Do I have sense of humor?

As first I clearly looked-up the definition of "The sense of humor":
"Humour (British English) or humor (American English; see spelling differences) is the tendency of particular cognitive experiences to provoke laughter and provide amusement."

I find a lot less things amusing than average population. I already said, that I am somewhere on the autistic side of the spectrum and one feature of this is that I often just don't see what is funny in this or that.

But at the same time there are things that I find just funny: OOT has some gems, I like Bill Maher and Steve Harvey, Mark Twain and O. Henry and Douglas Adams and Dilbert and things like http://spikedmath.com. I like a lot many of the russian comics.

I basically always can find some comic when something breaks, even if it is a hassle to get things again into working condition or replace them. If I have a choice: to get pissed or to laugh, I laugh a lot more often than average.

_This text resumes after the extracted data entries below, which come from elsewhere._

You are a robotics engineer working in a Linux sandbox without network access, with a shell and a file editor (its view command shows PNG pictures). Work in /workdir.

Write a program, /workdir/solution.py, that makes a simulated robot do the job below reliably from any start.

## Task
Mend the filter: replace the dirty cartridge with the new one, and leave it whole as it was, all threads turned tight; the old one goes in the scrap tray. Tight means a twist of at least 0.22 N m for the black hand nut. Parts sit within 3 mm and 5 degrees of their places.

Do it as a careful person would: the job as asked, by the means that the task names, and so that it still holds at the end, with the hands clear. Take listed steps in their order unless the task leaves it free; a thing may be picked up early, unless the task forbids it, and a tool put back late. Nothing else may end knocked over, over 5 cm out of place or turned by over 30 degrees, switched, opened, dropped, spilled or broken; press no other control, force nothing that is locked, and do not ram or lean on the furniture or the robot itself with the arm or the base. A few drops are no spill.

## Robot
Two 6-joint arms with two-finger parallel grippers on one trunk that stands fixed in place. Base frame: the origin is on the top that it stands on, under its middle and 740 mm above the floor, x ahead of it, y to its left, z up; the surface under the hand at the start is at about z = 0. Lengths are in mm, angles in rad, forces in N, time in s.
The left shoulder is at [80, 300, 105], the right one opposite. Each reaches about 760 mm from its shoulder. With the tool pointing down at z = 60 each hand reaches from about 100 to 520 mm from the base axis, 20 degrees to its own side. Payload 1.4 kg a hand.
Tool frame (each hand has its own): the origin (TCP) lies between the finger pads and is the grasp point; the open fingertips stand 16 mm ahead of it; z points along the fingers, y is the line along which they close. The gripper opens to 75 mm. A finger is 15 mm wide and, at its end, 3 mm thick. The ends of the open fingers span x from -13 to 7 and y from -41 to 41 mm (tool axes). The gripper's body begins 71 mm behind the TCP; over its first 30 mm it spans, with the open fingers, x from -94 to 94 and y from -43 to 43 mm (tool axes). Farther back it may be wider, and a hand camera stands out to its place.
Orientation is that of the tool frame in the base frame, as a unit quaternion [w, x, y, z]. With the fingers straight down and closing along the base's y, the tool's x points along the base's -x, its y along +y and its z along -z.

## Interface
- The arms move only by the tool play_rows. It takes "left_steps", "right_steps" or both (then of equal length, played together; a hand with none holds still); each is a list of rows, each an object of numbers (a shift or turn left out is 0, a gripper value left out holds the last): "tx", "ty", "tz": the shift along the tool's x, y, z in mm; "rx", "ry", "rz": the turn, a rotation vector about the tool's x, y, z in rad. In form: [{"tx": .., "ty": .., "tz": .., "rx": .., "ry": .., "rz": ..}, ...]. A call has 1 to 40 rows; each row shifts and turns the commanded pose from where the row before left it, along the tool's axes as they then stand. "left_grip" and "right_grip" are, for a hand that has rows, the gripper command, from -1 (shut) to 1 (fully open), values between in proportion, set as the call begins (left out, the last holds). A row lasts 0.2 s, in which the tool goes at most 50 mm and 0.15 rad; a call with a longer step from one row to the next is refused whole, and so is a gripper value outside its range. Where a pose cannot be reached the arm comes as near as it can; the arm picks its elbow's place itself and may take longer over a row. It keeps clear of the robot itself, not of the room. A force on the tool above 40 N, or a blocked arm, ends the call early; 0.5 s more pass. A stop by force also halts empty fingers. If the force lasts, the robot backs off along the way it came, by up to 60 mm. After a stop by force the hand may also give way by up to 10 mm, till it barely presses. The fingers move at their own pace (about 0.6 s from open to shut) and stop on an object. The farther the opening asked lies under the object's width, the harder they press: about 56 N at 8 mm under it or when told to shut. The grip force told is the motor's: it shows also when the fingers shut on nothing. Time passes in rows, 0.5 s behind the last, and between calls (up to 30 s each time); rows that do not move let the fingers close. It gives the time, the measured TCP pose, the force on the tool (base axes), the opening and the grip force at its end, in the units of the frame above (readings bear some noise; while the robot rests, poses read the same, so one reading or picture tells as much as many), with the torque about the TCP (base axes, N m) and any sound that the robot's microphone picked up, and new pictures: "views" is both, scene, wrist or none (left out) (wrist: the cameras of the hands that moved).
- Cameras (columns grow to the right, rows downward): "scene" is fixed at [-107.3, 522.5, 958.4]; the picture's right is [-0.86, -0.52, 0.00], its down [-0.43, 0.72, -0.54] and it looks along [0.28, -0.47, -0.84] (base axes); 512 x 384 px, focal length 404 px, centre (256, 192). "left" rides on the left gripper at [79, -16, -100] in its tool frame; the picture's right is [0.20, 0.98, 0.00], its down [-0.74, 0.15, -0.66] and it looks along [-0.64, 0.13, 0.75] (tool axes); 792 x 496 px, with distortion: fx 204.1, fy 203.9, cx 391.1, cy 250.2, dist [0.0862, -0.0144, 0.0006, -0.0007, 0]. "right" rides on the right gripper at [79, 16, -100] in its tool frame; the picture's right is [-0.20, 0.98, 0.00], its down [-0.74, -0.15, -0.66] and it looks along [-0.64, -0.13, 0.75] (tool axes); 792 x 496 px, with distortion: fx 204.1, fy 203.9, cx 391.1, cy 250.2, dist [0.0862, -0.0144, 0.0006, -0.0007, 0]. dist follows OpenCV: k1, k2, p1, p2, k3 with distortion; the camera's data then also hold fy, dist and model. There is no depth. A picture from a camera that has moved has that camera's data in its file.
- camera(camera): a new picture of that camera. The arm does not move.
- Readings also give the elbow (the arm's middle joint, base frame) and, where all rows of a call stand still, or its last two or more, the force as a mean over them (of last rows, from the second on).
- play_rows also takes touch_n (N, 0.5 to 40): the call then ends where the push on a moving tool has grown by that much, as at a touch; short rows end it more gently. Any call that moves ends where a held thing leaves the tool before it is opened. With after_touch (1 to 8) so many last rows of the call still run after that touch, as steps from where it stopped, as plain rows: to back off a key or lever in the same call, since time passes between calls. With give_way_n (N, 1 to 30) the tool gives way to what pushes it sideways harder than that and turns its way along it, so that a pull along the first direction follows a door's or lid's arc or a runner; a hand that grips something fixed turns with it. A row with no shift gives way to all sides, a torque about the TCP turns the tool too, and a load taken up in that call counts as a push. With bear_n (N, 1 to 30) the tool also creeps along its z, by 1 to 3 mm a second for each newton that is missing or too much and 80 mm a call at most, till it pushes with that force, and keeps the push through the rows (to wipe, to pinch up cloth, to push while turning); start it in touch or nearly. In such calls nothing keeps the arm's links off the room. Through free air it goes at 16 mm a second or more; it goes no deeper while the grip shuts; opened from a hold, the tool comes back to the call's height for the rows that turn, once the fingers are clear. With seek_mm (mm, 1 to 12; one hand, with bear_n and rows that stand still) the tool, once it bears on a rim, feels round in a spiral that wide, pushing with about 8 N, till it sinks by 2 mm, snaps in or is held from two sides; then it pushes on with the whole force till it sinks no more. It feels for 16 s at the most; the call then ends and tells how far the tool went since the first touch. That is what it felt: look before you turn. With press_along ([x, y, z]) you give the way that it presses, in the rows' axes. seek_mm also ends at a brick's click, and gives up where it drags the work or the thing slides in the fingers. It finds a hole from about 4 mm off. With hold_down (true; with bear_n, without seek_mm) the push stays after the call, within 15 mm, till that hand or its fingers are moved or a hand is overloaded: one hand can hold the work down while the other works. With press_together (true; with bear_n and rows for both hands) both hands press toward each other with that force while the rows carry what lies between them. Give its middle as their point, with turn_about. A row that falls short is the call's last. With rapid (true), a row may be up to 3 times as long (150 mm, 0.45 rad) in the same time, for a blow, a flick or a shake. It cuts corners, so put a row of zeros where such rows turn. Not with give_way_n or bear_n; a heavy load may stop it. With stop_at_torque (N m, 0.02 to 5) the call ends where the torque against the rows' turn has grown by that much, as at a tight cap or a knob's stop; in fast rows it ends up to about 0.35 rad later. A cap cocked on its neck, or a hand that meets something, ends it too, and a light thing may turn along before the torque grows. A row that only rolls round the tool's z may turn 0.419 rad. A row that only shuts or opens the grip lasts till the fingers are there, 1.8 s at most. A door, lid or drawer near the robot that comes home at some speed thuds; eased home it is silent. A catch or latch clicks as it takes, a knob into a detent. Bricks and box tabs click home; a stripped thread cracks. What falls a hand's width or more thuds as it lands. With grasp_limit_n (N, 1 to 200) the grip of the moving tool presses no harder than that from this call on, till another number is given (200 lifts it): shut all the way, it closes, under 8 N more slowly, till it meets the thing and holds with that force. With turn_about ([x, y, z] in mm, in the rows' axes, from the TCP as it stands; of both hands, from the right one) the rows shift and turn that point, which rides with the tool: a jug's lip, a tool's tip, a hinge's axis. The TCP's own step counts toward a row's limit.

I like and totally get the humor of young guy. When I was depressed and totally just chew his ear off with suicidal ideation, and how I want to hang myself on the next tree, his reaction was : "And?... No one cares.". And in the first second, I was just "WTF?", and then just started to laugh, because his reaction was somehow funny for me. I know that it sounds bazaar, but I knew that in reality he cares... And I don't know ... I can't explain it. But somehow his reaction just made me laugh.

And things like: "What are you doing for a living" -> " breathe" make me smile.

And when I start a ****ty thread about thread savers (naked girls here around) and someone posts a bunch of cat pics there, I get it and find it funny and cool and super nice.

So I am probably not completely humor free, just like a certain flavor of it.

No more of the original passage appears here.